In his new book, Steven Hayward sketches the larger-than-life careers, achievements, and quarrels of Harry V. Jaffa and Walter Berns, two early students of Leo Strauss, who were more than just gifted, prolific scholars of the American Founding and teachers of political philosophy. Lovers of country as well as of the truth—patriots who knew that Patriotism Is Not Enough, as the title has it (the phrase comes from Jaffa)—Jaffa and Berns also took their talents into the public square as commentators on, and combatants in, American political life. Friends when they were young, bitterly divided in later years, but with that antipathy beginning (it seems) to cool at the end, Jaffa and Berns died on the same day, January 10, 2015—reminding many people of the deaths on July 4, 1826, of John Adams and Thomas Jefferson, who similarly began as friends, became adversaries, and finally reconciled.
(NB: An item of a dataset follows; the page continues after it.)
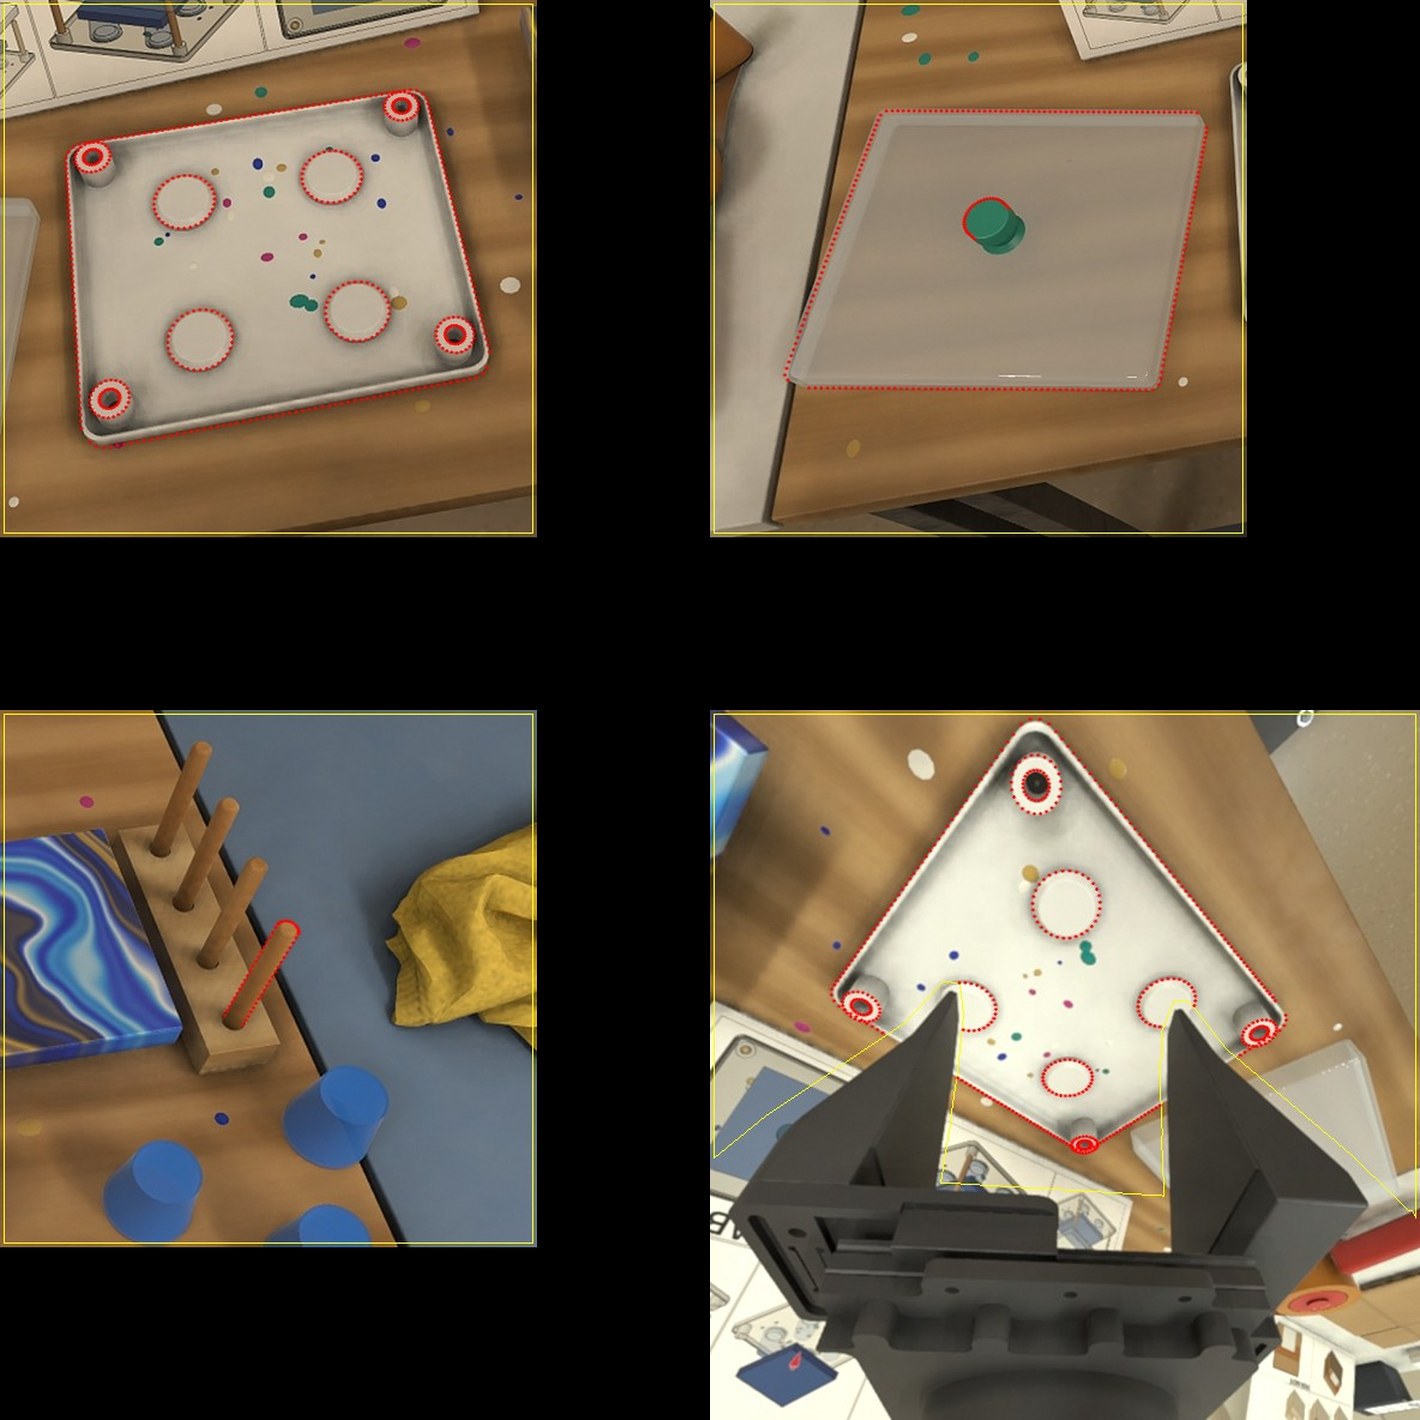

Will readers who knew little or nothing about these two men come away persuaded that they “redefined American conservatism,” as the subtitle claims? That’s hard to say, when the competition includes Russell Kirk, Friedrich Hayek, Milton Friedman, Michael Novak, William F. Buckley, Jr., Richard John Neuhaus, Irving Kristol, and Norman Podhoretz—to name just a handful of intellectual figures, never mind the movement’s most noteworthy statesmen.

Yet Hayward, a visiting scholar at U.C. Berkeley’s Institute of Governmental Studies and the author of the superb two-volume study The Age of Reagan (2001-09), makes a good case that Jaffa and Berns—along with others in the “Straussian” orbit over the past half century—deserve credit for reviving serious study, in and out of the academy, of the political thought of the American Founders and of Abraham Lincoln. By doing so, these scholars made American conservatism more distinctively American by giving pride of place to the U.S. Constitution and its grounding in the Declaration of Independence. What’s more, in a standout chapter on “The Administrative State and the End of Constitutional Government” (excerpted in the Winter 2016/17 CRB), Hayward shows how the students of Jaffa, Berns, and others have expanded their teachers’ arguments to grapple with modern America’s soft despotism.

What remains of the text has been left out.